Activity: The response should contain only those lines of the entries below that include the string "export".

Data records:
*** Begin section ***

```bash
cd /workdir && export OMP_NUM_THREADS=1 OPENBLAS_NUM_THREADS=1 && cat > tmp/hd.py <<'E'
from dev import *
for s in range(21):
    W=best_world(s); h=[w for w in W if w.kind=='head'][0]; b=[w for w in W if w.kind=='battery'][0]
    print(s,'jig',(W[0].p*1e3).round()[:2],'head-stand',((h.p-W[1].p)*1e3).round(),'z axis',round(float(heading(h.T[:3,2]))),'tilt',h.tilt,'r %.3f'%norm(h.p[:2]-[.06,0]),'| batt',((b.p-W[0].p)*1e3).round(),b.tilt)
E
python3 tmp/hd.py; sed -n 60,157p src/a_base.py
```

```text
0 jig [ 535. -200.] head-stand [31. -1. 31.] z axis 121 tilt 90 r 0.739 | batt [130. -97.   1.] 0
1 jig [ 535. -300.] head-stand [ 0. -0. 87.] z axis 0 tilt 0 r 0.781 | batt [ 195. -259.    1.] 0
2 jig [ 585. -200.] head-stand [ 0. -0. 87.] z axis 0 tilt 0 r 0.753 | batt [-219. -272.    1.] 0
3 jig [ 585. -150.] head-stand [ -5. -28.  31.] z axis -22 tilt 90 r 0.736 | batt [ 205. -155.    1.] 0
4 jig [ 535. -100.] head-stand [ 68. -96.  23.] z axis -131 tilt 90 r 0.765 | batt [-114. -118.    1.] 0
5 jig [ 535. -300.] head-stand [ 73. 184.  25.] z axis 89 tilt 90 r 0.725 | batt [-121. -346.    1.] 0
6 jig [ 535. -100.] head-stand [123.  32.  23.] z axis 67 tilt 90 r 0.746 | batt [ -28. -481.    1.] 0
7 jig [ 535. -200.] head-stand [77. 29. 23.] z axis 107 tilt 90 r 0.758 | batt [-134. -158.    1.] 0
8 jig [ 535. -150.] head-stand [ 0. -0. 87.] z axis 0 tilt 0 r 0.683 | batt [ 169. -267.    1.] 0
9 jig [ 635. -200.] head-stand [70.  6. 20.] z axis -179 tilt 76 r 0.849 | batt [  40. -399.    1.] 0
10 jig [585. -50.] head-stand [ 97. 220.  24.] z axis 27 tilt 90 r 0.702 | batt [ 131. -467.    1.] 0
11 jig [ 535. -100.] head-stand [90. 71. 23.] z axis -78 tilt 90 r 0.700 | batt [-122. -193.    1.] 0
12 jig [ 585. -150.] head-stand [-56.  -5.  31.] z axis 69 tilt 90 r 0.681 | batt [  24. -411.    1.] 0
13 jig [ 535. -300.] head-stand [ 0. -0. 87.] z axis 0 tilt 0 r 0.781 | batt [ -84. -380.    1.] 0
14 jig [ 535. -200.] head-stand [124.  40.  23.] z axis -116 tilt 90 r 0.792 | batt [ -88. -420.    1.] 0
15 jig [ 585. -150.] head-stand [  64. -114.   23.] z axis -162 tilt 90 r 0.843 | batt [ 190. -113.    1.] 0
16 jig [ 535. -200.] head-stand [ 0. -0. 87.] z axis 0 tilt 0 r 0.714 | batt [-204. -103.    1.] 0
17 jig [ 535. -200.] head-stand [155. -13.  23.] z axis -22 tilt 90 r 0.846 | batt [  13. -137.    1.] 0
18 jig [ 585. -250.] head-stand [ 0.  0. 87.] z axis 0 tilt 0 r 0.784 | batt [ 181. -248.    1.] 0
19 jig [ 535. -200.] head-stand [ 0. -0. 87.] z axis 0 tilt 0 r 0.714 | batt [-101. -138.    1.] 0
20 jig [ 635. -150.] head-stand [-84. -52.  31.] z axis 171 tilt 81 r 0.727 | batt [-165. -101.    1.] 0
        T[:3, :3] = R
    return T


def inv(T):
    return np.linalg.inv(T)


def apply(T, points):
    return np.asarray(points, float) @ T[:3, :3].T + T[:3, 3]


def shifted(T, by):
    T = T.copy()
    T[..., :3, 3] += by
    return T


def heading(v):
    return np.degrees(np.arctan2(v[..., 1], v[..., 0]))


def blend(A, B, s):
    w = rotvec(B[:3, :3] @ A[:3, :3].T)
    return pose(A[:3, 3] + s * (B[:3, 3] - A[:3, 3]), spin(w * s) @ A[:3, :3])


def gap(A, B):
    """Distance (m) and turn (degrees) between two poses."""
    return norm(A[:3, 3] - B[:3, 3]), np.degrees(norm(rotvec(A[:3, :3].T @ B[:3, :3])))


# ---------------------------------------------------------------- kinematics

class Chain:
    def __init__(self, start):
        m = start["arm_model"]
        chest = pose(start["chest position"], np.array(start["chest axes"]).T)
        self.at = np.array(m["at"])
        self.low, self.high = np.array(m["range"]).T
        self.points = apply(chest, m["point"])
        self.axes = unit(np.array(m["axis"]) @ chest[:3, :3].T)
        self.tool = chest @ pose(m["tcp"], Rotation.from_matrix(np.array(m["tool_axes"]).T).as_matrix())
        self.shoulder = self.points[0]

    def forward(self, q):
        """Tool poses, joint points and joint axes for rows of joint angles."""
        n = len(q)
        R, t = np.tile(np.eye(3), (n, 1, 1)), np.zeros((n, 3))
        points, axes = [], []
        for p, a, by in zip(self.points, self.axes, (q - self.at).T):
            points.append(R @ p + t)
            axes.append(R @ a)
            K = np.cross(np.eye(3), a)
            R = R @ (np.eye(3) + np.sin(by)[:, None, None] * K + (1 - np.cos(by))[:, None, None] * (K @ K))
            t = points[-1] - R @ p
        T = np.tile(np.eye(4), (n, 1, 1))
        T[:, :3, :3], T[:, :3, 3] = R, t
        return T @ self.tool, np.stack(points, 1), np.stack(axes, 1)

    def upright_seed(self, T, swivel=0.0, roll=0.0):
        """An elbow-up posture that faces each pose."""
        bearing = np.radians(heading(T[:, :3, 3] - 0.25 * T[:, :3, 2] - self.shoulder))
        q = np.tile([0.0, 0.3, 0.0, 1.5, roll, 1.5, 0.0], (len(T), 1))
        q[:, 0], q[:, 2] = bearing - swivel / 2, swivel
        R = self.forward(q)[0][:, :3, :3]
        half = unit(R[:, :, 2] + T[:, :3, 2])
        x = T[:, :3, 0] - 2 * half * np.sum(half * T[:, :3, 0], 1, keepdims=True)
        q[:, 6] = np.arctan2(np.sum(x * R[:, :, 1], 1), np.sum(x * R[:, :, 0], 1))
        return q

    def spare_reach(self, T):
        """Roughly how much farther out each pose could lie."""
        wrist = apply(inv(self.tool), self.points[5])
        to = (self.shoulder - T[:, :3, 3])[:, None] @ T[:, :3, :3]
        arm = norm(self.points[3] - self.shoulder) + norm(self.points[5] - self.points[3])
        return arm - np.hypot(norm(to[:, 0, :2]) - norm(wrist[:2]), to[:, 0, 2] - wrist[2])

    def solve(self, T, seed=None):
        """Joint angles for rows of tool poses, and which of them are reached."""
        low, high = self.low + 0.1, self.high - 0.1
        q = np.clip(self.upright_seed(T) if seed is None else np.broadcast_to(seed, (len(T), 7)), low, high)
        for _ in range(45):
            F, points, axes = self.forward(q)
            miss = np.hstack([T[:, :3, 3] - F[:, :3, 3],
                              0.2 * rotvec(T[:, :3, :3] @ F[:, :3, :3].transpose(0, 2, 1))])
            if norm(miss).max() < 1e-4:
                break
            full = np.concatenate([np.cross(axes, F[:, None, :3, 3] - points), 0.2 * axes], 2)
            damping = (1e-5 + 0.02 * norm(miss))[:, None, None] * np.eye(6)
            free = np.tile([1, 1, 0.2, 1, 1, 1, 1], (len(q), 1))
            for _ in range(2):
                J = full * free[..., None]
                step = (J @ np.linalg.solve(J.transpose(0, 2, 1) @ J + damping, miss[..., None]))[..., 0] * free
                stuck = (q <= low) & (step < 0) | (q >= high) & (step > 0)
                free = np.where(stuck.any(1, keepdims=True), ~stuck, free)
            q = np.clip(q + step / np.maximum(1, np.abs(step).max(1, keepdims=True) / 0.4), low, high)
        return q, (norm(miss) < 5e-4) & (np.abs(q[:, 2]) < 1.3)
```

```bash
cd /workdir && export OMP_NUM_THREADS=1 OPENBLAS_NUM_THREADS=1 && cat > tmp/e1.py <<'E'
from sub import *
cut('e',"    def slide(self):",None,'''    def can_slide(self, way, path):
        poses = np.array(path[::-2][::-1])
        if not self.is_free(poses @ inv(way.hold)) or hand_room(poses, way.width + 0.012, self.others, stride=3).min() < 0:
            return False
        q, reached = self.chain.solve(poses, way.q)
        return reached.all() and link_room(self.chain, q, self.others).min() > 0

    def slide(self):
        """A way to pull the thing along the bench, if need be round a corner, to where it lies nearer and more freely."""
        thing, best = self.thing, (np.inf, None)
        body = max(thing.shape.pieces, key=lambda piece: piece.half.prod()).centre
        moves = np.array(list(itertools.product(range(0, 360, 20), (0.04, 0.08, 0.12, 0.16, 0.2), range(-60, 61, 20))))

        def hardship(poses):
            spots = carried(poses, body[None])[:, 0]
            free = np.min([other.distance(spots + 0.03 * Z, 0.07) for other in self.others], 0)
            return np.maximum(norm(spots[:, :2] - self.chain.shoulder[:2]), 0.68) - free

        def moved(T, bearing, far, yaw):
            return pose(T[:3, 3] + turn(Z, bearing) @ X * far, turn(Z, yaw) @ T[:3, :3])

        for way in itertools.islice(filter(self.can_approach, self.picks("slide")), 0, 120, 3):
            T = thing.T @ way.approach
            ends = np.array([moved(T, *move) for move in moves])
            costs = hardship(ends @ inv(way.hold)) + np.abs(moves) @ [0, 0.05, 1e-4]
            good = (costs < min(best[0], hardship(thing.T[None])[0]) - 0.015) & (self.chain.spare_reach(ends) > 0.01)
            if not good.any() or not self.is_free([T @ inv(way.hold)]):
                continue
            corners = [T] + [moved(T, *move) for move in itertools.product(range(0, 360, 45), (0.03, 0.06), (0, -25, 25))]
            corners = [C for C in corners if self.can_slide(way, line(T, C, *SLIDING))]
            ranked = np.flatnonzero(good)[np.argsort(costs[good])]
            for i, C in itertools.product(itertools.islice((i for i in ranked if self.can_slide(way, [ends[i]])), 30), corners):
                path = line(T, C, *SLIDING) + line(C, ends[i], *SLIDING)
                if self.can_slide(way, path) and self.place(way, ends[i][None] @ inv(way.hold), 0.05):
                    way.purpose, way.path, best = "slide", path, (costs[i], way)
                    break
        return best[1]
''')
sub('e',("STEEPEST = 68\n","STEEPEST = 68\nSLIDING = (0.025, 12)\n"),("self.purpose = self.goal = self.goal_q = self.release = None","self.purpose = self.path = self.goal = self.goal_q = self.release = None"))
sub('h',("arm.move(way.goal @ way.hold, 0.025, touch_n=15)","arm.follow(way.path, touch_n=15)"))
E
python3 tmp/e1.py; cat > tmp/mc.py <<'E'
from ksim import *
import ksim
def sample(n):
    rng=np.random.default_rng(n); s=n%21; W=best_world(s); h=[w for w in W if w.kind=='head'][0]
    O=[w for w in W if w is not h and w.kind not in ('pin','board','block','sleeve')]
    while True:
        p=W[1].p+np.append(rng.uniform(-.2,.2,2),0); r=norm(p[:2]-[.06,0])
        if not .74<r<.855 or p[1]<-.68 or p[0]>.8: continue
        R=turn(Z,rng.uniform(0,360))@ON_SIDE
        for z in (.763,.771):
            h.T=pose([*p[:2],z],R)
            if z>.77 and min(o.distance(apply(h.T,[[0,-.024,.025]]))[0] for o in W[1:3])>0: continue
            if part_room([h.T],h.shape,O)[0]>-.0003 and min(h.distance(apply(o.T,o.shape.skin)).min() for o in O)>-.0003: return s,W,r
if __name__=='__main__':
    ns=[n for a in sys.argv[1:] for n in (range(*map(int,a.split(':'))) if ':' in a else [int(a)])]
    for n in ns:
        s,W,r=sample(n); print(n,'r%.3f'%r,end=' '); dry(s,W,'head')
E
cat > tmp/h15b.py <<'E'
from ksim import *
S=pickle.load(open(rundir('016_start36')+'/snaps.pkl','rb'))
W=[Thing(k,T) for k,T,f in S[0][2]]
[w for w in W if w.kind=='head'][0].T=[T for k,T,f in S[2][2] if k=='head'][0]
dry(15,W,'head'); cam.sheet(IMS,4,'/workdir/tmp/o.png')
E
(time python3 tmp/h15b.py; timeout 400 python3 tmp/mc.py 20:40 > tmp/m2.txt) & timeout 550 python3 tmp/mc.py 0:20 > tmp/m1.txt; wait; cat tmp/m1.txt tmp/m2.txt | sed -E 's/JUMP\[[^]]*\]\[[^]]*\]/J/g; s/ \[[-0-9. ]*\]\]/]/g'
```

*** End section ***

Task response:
cd /workdir && export OMP_NUM_THREADS=1 OPENBLAS_NUM_THREADS=1 && cat > tmp/hd.py <<'E'
cd /workdir && export OMP_NUM_THREADS=1 OPENBLAS_NUM_THREADS=1 && cat > tmp/e1.py <<'E'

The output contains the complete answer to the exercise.